Dia Internacional dos Museus
18 Maio 2011
Tema: Museus
e Memória
Entrada
Gratuita.
Sendo o Museu do Douro pela sua natureza de museu de território um local
por excelência de acolhimento e representação da memória, cultura e identidade
da região vinhateira - Douro Património da Humanidade, revela-se, assim, de
grande oportunidade o mote das comemorações do Dia Internacional dos Museus
2011 - “Museus e Memória”, integrando no seu programa actividades
associadas a esta temática.
O Serviço Educativo do Museu, com o intuito de assinalar esta
data especial, organizou um conjunto de Oficinas que decorrerão na parte da
manhã e da tarde (10h00-12h00/ 14h30-16h30). O foco das Oficinas da Camuflagem,
do Corpo e dos Espelhos é o próprio indivíduo (criança, jovem, adulto) e os
modos como este se vê, se relaciona consigo, com os outros e com os
lugares onde vive. Através da manipulação da imagem em espelhos, na reflexão
sobre modos de representação do corpo e dos lugares, na procura de movimentos,
planos, pensamentos, sons, enquadramentos que possam contribuir para questionar
(alterar?) generalidades mais folclóricas ou superficiais que marcam este
território.
Para além desta actividade, irá ser realizada a apresentação
pública da Rede de Bibliotecas de Peso da Régua e da qual o Museu do Douro é
parceiro institucional, através do Centro
de Documentação, que constitui um espaço privilegiado que
gere o acesso a fontes de informação nacionais e estrangeiras, que importa
preservar e valorizar, para poder vir a ser fruído pelas gerações futuras.
Serão também expostos os trabalhos dos alunos das Escolas Camilo
Castelo Branco, de Vila Real e Latino Coelho, de Lamego, resultantes do desafio
lançado pela Tertúlia de João
Araújo Correia, sob o tema “As árvores na obra de Araújo Correia”, que constitui
no fundo, um alerta para a atenta e contínua preservação do património natural
e cultural, que é de todos.

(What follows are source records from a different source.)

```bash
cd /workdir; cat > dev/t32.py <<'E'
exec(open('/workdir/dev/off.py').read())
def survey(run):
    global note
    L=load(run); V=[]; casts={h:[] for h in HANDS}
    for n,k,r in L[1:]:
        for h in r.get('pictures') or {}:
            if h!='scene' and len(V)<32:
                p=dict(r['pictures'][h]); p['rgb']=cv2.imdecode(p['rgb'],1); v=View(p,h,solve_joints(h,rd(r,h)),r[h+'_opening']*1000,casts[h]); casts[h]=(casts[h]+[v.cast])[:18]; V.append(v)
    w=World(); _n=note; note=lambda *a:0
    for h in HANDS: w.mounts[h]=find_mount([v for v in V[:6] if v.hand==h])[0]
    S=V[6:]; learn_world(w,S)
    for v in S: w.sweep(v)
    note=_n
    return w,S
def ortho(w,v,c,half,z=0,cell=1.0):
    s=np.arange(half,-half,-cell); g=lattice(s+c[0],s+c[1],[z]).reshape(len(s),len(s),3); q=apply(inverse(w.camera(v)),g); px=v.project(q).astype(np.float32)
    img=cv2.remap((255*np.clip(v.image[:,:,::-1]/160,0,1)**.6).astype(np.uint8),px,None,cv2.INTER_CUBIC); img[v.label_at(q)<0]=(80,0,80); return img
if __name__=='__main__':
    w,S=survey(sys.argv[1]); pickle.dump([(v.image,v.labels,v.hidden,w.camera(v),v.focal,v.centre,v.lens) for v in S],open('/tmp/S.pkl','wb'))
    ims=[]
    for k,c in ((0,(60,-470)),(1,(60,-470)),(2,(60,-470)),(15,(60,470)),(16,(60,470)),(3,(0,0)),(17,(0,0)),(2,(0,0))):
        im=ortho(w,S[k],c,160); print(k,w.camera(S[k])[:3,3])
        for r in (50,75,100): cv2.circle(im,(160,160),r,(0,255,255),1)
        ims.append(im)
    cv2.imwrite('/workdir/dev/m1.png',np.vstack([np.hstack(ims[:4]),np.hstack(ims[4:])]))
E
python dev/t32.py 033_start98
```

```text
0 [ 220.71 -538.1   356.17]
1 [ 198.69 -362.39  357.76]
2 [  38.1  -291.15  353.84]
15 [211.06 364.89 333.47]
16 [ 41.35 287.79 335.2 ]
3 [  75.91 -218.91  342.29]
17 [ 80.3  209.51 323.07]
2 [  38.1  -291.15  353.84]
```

O título da exposição que ira inaugurar é “A
Doçura das Manchas Verdes – João
de Araújo Correia”.
E o programa deste dia especial, termina com a inauguração da
Exposição de Fotografia “A Rota do Vinho do Porto”, da autoria de José Miguel Ferreira,
e apresentação do livro com o mesmo nome, com o prefácio de Gaspar Martins
Pereira e poemas de
A.M. Pires Cabral. O autor destas fotografias, que fazem
parte deste belíssimo trabalho, propõe-nos um percurso por um território
marcado pela beleza das paisagens, onde os vales encravados descem para o Douro
marcados pelos socalcos da vinha, ora em registos de viagem e descoberta da
memória da terra do vinho, que o rio Douro liga directamente ao Porto e aos
armazéns de Gaia, ora na busca de formas, jogos de luz e de sombra que animam
as ruas da cidade do Porto e Gaia, ou os rabelos parados no rio. O olhar do
fotografo segue os vários caminhos que os sentidos lhe transportam,
irredutíveis ao tempo, e agora eternizados por sais de platina. A paisagem e a
memória, são os lugares do possível… que nos prende e que nos sobressalta.
E quando o sentir é assim muito, tudo se torna indizível. A dúvida surge como o
elemento essencial na criação. Porque, acima de tudo, trata-se de “Fazer Arte como se faz
Amor”. Estes elementos do real, captados pela sua objectiva, revelam a
sua poesia simples e impressionante com a qualidade e a mestria dos processos
fotográficos que utiliza. Através da sua técnica, as suas fotografias assumem
uma dimensão atemporal. Elas tornam-se imagens testemunhas de um passado e de
um presente, procurando a identidade do lugar.